Furthermore, is there any way to approach the problem for the -ve square root? Or perhaps a different way which doesn't involve logarithms at all?
Side note on how I came across this problem:
If we wish to find the shape a soap bubble makes between two equal radii circles on the same axis, we need to minimise the total surface area
$$\int_b^b r(z) \sqrt{(\frac{dr}{dz})^2 + 1} \ dz$$
where $\pm b$ are the z coordinates of the circles, $r(z)$ is the distance from the z axis of the soap bubble and we constrain $r(\pm b) = a =$ the radius of the circles.

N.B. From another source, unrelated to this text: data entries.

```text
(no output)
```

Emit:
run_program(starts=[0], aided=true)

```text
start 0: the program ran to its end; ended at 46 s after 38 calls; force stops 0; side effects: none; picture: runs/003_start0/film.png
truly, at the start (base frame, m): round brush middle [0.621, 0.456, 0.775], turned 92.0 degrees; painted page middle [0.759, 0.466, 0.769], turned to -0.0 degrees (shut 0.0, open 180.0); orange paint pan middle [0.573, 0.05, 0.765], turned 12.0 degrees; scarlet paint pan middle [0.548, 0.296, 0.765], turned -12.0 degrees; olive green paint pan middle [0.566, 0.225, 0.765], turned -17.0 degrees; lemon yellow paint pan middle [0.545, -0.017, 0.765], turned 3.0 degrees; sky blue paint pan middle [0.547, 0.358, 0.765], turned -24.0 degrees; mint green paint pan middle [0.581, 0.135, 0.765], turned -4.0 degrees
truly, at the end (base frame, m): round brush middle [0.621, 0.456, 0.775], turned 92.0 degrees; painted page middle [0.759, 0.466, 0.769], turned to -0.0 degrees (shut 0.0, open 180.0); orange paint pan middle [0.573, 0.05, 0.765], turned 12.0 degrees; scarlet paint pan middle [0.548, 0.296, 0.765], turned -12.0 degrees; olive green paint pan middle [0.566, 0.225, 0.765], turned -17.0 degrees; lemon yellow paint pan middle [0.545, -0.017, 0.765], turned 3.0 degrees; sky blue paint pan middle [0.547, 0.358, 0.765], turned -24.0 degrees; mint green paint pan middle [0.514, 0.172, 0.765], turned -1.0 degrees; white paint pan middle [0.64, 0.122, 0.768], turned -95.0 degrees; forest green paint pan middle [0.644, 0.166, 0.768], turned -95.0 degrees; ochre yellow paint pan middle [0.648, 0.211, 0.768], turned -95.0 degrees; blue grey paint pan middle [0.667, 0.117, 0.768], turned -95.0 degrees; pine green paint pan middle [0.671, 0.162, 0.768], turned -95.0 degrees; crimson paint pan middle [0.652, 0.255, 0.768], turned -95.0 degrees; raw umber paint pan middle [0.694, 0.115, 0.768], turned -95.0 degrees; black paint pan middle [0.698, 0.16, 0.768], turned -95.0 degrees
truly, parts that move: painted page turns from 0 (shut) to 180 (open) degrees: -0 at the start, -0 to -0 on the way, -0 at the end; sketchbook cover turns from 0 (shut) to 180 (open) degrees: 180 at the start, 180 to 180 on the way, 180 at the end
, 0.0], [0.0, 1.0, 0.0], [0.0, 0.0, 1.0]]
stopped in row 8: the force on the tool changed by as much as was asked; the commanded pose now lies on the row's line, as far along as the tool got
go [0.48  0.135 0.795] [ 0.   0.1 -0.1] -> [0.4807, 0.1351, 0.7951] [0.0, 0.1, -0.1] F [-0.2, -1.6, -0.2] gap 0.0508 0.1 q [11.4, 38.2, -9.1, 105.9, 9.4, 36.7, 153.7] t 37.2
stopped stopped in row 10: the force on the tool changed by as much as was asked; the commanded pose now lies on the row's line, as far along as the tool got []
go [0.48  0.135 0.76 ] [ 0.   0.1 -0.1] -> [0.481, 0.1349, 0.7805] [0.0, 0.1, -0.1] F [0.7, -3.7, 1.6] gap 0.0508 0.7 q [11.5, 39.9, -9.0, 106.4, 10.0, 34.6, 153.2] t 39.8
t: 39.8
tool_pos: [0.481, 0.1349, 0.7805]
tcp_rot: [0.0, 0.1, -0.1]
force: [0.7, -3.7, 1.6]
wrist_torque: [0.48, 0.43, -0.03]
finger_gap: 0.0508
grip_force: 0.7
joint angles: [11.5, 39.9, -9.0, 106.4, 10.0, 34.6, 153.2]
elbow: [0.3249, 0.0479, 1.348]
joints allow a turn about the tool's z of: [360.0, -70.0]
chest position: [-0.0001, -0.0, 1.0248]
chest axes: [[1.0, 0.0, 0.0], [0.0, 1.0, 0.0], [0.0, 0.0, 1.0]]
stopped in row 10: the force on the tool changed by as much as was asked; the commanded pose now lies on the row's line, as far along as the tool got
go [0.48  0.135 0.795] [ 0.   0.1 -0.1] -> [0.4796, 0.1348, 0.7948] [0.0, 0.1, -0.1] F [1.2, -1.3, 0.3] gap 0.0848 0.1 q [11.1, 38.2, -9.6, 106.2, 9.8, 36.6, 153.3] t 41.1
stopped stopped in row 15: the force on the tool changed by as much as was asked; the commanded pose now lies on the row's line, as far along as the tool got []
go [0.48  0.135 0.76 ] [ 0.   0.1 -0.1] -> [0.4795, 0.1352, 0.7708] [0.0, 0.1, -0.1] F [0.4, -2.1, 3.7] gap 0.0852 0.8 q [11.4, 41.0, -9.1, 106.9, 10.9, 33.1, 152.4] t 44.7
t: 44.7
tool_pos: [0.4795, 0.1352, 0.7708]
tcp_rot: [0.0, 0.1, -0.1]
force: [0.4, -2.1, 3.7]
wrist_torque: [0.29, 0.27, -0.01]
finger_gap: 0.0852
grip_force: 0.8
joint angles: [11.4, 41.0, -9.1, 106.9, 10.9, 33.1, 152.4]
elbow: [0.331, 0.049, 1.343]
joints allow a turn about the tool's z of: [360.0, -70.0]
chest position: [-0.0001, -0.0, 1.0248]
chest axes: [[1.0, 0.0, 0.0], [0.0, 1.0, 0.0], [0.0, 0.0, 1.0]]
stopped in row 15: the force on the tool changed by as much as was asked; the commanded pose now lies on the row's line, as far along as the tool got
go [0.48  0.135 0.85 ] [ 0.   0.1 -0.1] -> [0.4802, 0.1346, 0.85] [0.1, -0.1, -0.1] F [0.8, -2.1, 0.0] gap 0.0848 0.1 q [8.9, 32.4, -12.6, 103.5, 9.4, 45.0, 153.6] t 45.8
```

Solving the Euler-Lagrange equation gives $r = c \cosh{\frac{z}{c}}$ , where c is a constant which satisfies $a = c \cosh{\frac{b}{c}}$. This final equation is the equation given in the title of this post.
For an example image & a write up of the problem see e.g. https://mathematicalgarden.wordpress.com/2014/09/06/soap-film-and-minimal-surface/
I think you got your substitution slightly wrong, if you set $\alpha = \frac{a}{b}$ and $y = \frac{b}{x}$ then the equation becomes
$$\alpha y = \cosh y$$
You can play around with the equations $y = \alpha x$ and $y = \cosh x$ in Desmos to get a feel for what happens as $\alpha$ varies, and what you will notice is that you get a single intersection point when the linear function is the tangent to the hyperbolic cosine curve.
So in other words, we are looking for the value(s) of $\alpha$ such that $\alpha x$ is tangent to $\cosh x$, or in other words the value that makes the tangent pass through the origin.
With some quick calculus, we find the equation of the tangent to $y = \cosh x$ at $(x_0, \cosh x_0)$ is $y = \sinh x_0 (x - x_0) + \cosh x_0$, which has a $y$-intercept at $(0, \cosh x_0 - x_0 \sinh x_0)$, and for that point to be the origin means we have $x_0 = \frac{\cosh x_0}{\sinh x_0} = \coth x_0$, which Wolfram Alpha estimates to have a solution around $\pm 1.19968$.
Now we're interested in $\alpha = \sinh^{-1} x_0$, so we can make that substitution and employ the identity $\coth^2 \alpha = \mathrm{csch}^2 \alpha + 1$ (and we'll ignore the negative solution because we know it's going to be symmetric in the end) to rearrange a bit to:
$$\begin{eqnarray} \sinh^{-1} \alpha & = & \coth(\sinh^{-1} \alpha) \\ & = & \sqrt{\mathrm{csch}^2 (\sinh^{-1} \alpha) + 1} \\ & = & \sqrt{\frac{1}{\alpha^2} + 1} \end{eqnarray}$$
If we then make the substitution $\beta = \frac{1}{\alpha}$, we get the equation
$$ \beta = \frac{1}{\sinh(\sqrt{1 + \beta^2})}$$
Which is tantalisingly close to the equation that defines the Laplace limit, and I wouldn't be surprised if you can do a bit of rearranging and/or further substitutions to get to the desired form.